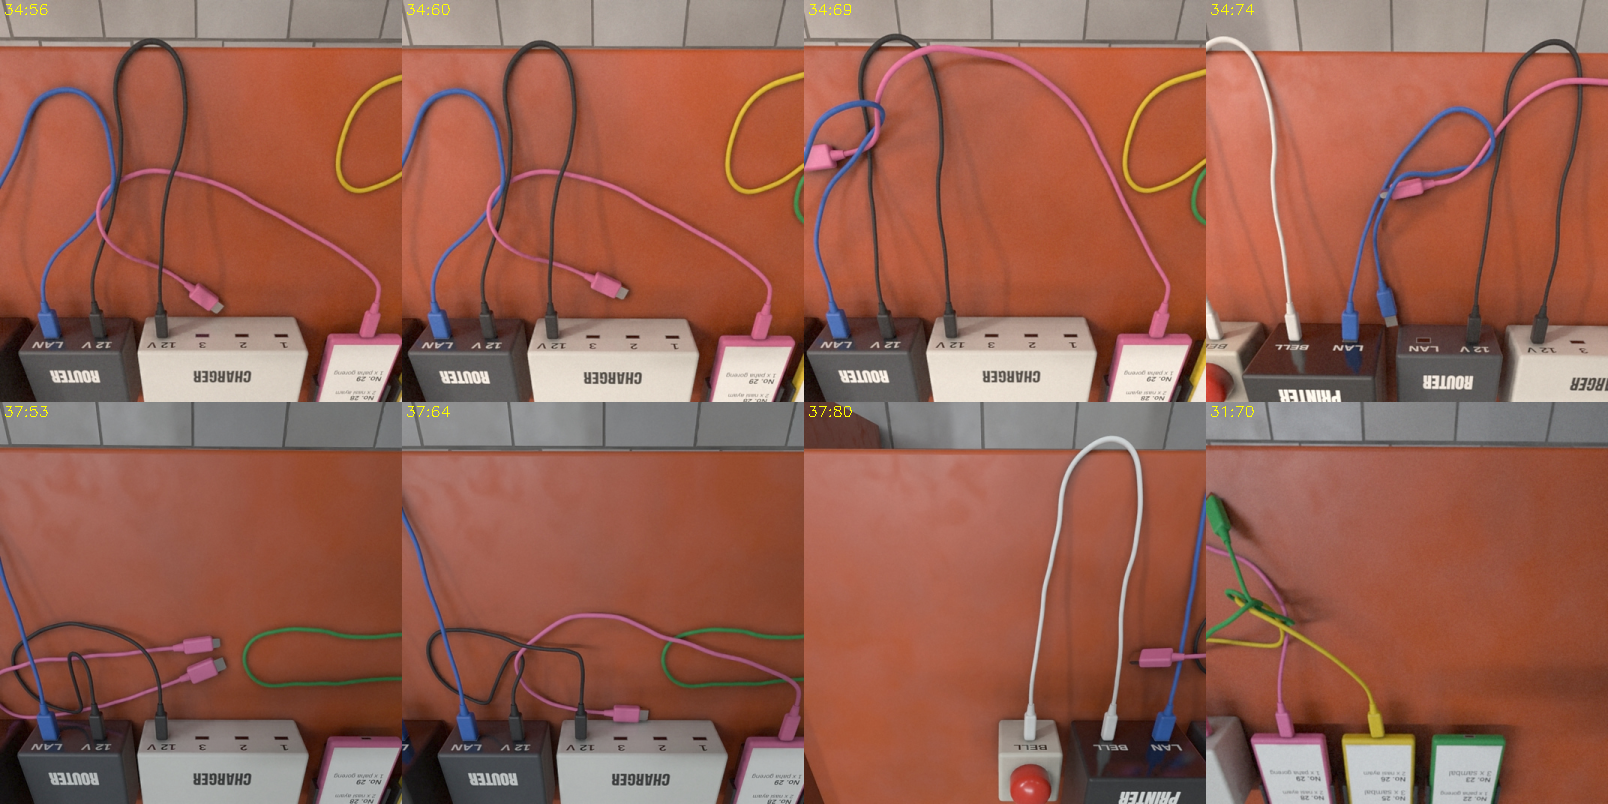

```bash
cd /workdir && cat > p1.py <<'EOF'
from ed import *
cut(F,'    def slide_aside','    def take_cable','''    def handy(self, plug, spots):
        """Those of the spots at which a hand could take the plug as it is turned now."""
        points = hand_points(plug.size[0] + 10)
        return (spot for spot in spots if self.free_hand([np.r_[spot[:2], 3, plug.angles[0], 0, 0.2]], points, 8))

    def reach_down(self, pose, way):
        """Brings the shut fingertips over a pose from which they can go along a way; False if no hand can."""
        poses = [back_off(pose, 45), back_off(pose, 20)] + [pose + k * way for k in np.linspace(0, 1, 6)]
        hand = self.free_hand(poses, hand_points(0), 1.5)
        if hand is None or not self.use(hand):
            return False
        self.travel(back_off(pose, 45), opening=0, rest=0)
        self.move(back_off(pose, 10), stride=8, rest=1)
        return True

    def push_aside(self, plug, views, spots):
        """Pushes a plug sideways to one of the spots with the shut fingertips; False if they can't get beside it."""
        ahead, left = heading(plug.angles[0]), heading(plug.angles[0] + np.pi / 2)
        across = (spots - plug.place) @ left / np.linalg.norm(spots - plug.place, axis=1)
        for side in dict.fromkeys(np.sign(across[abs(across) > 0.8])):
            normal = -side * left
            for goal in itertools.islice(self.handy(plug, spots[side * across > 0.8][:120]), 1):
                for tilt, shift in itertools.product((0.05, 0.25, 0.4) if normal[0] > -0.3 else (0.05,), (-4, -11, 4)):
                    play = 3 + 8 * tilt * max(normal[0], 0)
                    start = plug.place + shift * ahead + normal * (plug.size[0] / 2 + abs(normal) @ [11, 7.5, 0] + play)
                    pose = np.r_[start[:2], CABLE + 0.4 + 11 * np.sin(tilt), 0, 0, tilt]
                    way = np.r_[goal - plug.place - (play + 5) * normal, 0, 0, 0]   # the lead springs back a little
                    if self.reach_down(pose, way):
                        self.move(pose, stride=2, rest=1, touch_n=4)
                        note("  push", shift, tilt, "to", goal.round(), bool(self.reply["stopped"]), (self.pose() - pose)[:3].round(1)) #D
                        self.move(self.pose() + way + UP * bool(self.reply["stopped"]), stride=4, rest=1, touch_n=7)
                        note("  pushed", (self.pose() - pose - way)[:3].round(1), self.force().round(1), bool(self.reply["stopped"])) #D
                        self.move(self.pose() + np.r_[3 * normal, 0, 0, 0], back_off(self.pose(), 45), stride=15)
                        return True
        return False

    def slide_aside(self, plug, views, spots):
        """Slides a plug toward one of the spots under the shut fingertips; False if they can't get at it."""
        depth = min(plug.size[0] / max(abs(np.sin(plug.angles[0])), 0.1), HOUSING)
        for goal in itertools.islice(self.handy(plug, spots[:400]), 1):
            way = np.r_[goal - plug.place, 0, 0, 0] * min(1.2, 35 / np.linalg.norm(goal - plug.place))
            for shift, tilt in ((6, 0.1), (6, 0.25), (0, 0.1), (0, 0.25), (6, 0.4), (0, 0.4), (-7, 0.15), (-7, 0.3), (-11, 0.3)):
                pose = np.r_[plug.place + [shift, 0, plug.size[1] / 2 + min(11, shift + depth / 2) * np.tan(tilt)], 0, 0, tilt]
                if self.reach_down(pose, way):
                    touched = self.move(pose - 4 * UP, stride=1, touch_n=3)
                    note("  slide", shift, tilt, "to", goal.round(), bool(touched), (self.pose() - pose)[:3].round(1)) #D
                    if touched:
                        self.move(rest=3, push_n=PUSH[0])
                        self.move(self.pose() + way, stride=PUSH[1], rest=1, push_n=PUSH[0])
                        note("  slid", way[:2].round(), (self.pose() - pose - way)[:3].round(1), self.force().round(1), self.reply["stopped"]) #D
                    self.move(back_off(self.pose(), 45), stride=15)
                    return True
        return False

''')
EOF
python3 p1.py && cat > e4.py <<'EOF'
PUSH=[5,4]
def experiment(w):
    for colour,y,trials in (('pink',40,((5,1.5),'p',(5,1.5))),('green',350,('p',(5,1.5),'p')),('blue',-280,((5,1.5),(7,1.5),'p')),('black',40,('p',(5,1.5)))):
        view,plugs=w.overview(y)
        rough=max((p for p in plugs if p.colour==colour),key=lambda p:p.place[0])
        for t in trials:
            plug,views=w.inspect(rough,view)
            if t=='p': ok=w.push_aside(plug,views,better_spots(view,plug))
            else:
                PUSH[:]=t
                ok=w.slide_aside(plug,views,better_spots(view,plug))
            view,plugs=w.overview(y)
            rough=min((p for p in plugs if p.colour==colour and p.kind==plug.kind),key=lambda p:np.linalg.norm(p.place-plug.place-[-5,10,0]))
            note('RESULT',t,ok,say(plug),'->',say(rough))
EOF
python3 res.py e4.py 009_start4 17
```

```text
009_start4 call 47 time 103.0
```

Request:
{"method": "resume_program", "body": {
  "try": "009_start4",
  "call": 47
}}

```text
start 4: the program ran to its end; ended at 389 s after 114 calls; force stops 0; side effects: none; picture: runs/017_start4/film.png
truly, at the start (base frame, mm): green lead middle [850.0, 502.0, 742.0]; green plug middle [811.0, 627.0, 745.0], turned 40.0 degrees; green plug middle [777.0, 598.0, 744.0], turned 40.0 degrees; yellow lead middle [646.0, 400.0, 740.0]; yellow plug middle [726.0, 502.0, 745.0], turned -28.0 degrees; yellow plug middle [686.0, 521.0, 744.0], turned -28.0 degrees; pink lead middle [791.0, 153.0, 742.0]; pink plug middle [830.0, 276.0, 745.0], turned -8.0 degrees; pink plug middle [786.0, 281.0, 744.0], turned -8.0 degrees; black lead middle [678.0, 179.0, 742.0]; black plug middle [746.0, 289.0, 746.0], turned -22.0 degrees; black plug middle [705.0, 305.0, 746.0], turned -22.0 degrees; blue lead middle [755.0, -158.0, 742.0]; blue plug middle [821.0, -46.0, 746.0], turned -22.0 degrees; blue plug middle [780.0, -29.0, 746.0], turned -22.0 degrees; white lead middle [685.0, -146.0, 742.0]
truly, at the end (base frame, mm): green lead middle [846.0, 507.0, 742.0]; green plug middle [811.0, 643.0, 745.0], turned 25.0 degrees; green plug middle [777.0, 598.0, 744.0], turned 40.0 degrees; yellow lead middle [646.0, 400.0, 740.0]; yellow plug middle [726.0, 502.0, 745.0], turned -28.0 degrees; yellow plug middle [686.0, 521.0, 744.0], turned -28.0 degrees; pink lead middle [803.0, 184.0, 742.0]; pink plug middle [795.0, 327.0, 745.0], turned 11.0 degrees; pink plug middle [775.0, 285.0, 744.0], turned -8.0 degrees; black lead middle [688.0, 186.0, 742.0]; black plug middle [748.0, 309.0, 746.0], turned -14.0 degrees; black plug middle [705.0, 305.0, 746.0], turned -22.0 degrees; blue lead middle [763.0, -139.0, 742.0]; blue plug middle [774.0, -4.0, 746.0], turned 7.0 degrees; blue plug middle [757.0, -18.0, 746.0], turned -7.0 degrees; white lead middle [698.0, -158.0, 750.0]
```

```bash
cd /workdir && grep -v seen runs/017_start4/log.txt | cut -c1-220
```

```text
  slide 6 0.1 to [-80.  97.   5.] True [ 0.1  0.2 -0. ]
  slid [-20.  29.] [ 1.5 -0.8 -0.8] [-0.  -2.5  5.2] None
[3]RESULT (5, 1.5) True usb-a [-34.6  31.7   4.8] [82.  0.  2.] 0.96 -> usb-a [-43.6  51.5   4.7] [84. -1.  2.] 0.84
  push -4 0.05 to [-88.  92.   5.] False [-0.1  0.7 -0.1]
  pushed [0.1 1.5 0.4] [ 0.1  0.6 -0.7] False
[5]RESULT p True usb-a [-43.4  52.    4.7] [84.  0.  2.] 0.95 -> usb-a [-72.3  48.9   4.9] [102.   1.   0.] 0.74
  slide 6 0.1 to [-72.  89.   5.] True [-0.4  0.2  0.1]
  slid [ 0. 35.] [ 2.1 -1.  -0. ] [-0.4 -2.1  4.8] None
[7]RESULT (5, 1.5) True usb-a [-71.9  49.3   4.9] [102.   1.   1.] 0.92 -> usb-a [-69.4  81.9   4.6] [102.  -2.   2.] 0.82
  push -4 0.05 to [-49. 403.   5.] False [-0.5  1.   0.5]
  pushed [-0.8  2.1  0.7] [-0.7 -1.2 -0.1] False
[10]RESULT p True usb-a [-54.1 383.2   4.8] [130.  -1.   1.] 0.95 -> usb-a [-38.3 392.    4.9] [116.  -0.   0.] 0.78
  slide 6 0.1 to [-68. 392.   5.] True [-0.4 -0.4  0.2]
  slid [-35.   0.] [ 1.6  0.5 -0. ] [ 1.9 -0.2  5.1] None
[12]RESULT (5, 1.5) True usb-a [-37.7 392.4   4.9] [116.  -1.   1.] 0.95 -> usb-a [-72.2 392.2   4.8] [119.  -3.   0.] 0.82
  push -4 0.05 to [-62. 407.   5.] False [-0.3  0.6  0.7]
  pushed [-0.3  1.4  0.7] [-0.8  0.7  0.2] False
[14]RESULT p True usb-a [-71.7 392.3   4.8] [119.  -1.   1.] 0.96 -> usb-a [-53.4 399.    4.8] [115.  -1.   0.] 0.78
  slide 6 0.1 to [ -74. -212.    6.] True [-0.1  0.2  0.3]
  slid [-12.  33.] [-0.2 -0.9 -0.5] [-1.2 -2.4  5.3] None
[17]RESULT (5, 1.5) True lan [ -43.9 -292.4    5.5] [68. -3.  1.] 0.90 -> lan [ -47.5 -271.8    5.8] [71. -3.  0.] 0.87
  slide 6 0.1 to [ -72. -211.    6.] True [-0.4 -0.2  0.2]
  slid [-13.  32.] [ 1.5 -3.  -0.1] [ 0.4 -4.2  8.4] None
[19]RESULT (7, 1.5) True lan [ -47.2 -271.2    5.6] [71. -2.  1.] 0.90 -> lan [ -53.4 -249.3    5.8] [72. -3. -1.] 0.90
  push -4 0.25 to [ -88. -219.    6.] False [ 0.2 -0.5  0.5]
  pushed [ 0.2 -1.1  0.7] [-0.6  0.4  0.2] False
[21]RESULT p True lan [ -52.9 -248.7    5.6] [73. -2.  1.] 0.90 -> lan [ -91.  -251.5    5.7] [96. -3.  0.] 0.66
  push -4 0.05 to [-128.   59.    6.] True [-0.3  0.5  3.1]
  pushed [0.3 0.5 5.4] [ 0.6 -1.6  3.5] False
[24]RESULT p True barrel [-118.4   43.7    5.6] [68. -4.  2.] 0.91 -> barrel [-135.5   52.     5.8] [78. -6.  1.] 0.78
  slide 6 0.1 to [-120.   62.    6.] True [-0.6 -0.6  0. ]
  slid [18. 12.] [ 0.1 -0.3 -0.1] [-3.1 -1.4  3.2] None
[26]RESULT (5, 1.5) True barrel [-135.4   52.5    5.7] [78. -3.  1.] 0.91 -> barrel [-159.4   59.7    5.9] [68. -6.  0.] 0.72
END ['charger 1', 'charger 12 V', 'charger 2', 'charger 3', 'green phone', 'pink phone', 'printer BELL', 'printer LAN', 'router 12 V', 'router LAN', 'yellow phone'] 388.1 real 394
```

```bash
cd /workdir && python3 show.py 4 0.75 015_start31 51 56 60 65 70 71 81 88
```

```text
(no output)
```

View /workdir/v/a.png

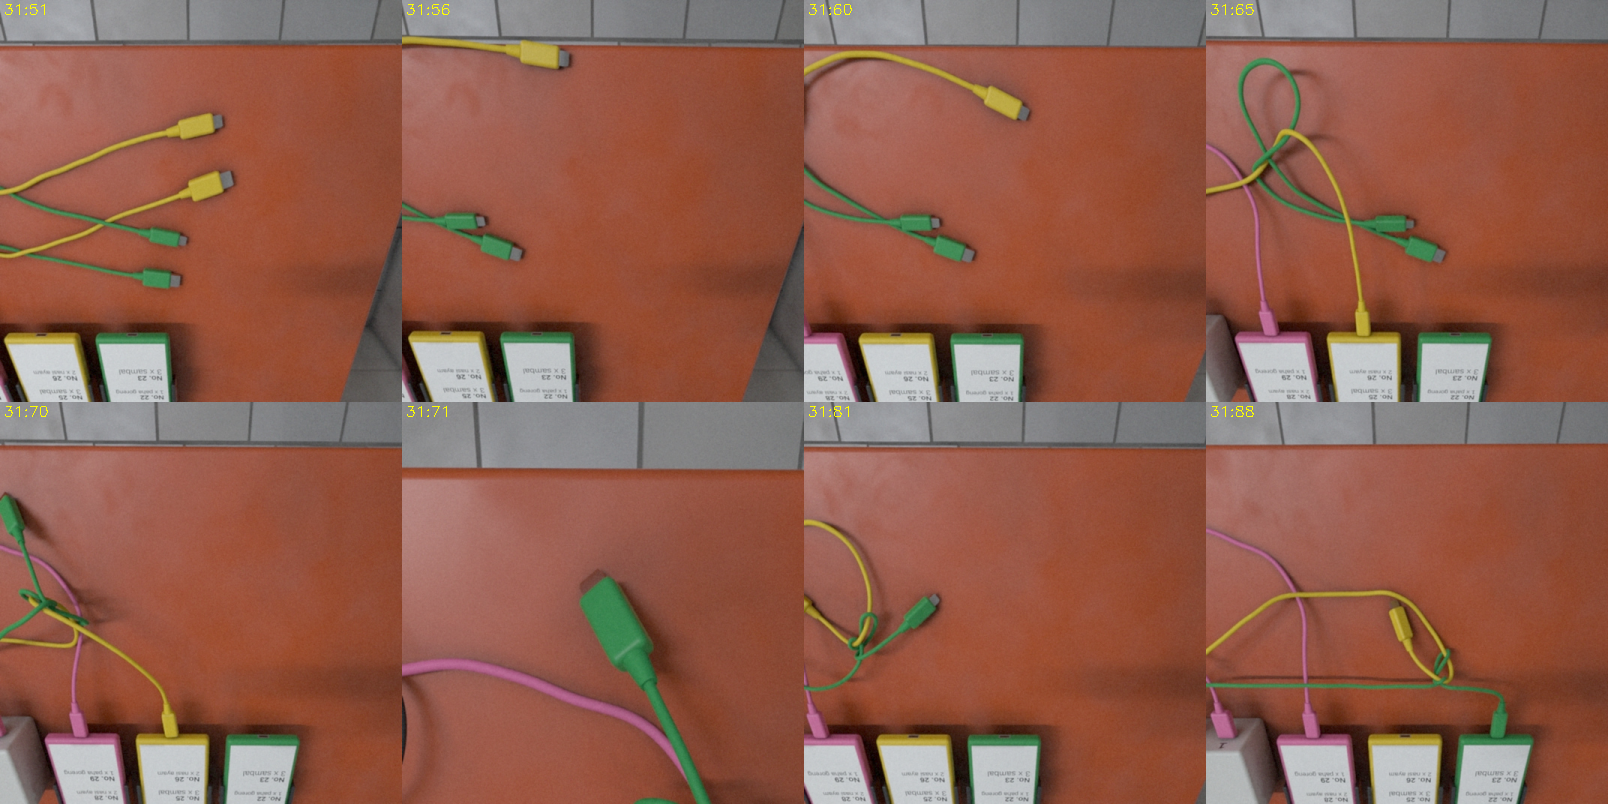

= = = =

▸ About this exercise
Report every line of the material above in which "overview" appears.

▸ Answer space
        view,plugs=w.overview(y)
            view,plugs=w.overview(y)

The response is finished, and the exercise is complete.